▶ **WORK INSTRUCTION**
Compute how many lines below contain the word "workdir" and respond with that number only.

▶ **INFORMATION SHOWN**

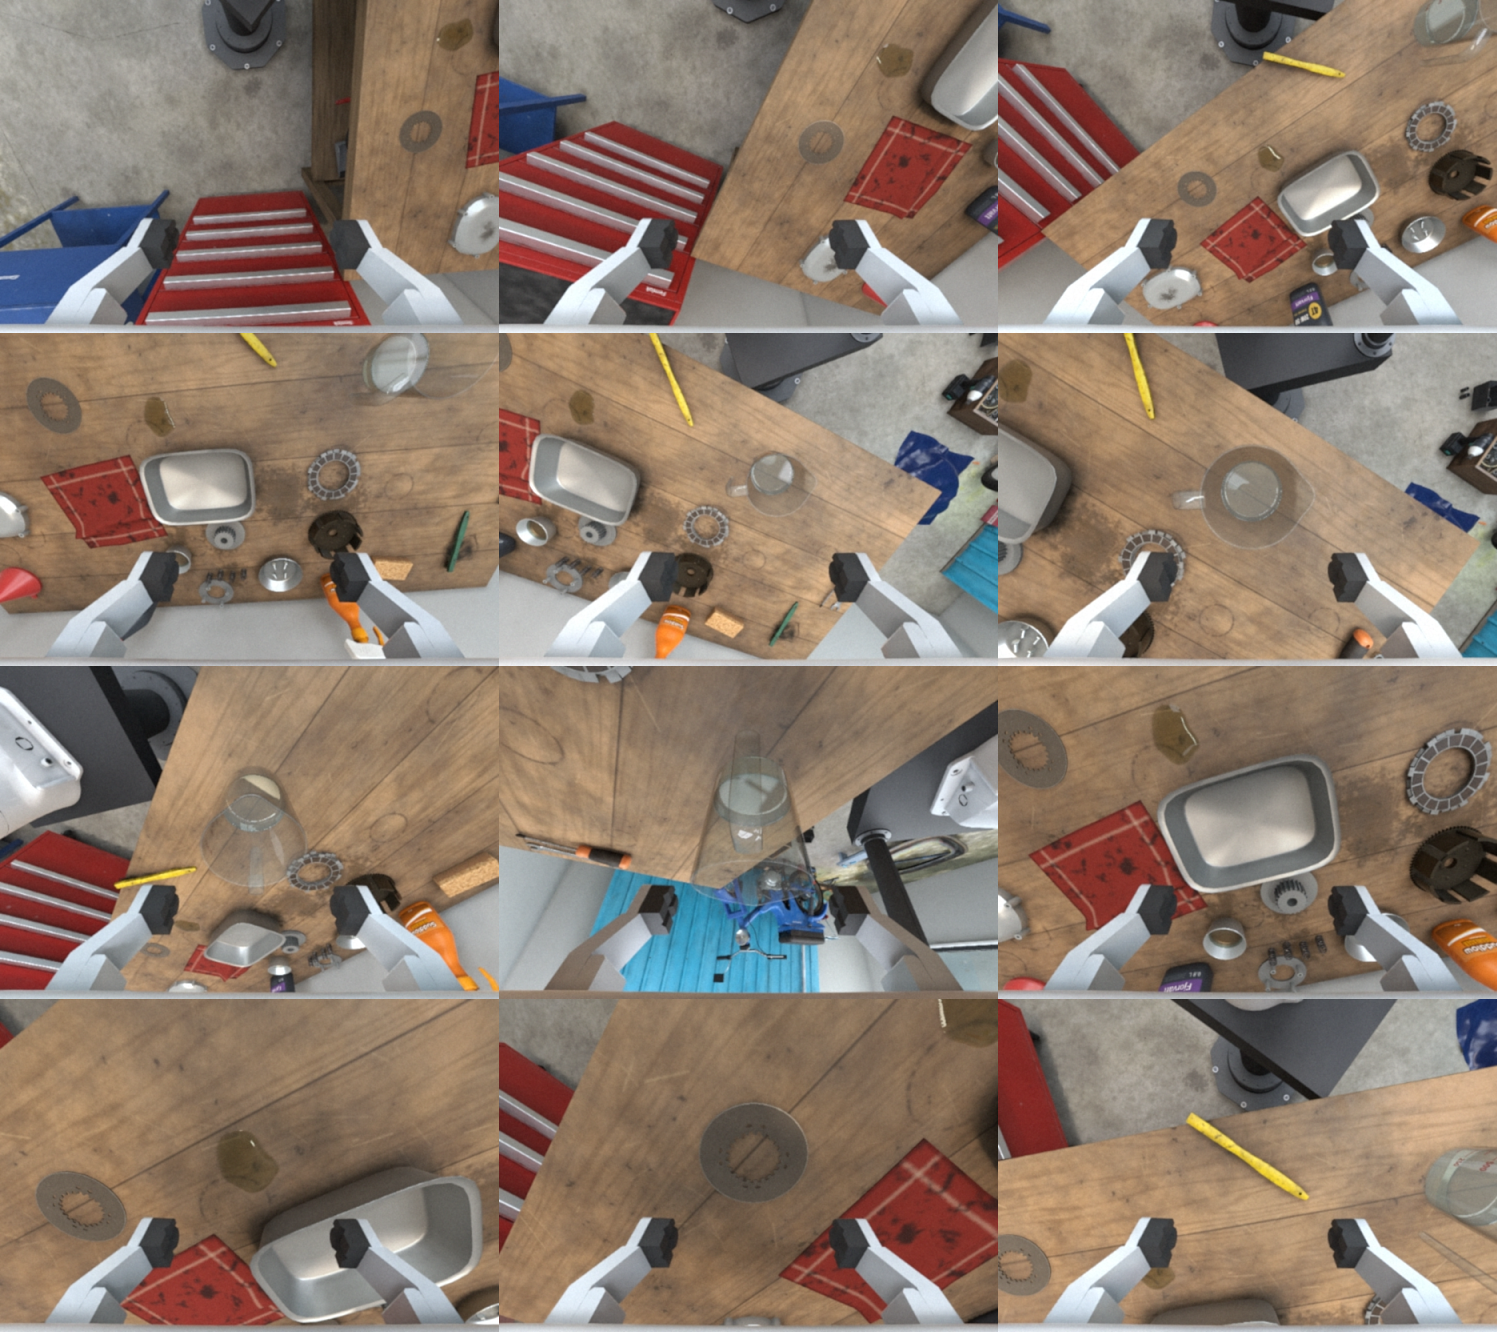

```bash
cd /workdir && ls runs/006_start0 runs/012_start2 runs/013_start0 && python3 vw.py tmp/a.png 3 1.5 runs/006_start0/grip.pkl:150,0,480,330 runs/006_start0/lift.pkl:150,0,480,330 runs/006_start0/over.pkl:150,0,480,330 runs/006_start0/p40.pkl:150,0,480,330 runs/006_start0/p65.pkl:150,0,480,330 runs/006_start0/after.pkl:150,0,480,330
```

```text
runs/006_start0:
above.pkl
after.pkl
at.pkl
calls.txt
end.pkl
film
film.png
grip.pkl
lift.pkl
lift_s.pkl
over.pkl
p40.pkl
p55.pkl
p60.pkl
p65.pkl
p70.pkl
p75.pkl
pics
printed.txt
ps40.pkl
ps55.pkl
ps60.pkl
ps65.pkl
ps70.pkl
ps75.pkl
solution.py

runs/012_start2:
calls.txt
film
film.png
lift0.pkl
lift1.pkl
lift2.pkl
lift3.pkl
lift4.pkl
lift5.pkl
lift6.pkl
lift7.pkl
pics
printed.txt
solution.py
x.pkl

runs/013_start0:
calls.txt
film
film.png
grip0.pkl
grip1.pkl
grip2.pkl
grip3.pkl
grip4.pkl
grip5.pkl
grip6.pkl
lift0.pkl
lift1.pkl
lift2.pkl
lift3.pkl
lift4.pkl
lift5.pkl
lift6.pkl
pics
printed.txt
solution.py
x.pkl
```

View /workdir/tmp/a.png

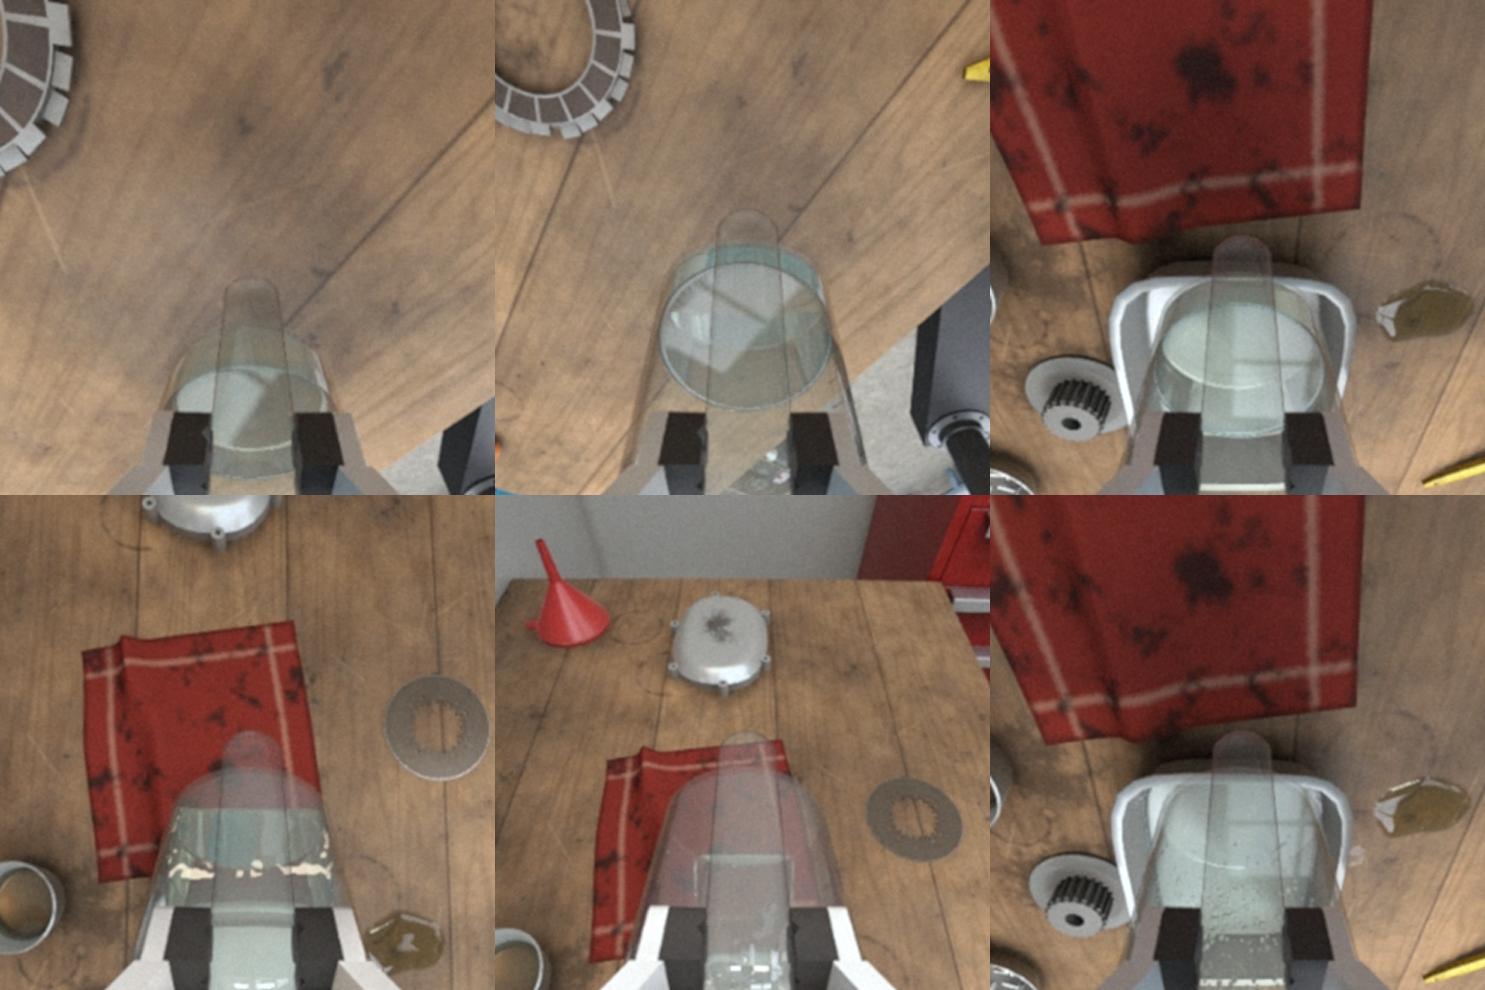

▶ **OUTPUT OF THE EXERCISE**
2